There are some real limitations worth knowing about before you build:

  • Generations are capped at 10 seconds for now, with longer durations coming later
  • Audio references and scene extension are not yet supported via the API
  • Video references up to 3 seconds are accepted by the schema but are not correctly processed at this time
  • Character consistency across scene changes and panning shots is still being worked on

Chaining the two models together

Google has put together three demo apps to show what a combined Nano Banana 2 Lite and Gemini Omni Flash workflow looks like in practice.

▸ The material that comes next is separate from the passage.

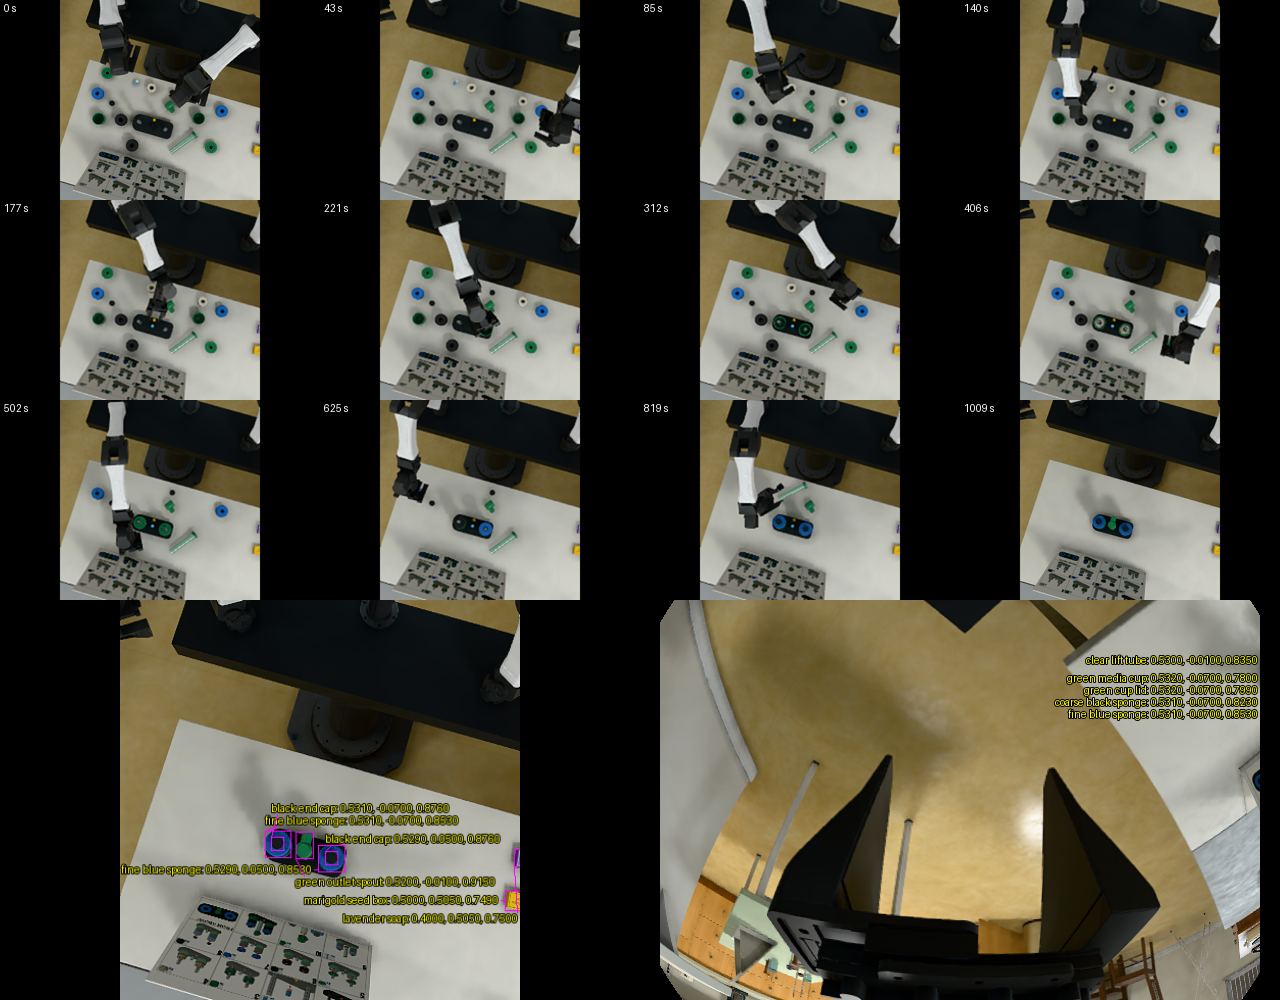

Anywhere lets you upload a selfie and uses Nano Banana 2 Lite to place you at famous landmarks around the world. Click any generated image and Omni Flash turns it into an animated video clip of that location.

Space Lift is an interior design app. Upload a photo of a room and Nano Banana 2 Lite generates redesigns across different styles. Pick one you like and Omni Flash produces a short cinematic video walkthrough of the new design.

Omni Product Studio converts static product images created by Nano Banana 2 Lite into short e-commerce videos using Gemini Omni Flash, which is a useful workflow for anyone building retail or marketing tools.

Developers using the Interactions API with these models can maintain session history across multi-turn conversations, allowing users to stack up to three sequential edits while keeping context intact.

Safety and content verification

Both models use SynthID watermarking, Google’s system for embedding invisible markers in AI-generated content. Users can verify whether content was AI-generated through the Gemini app, Gemini in Chrome, or Search. Google says it is expanding these verification tools across the web to help people understand how content was created or edited.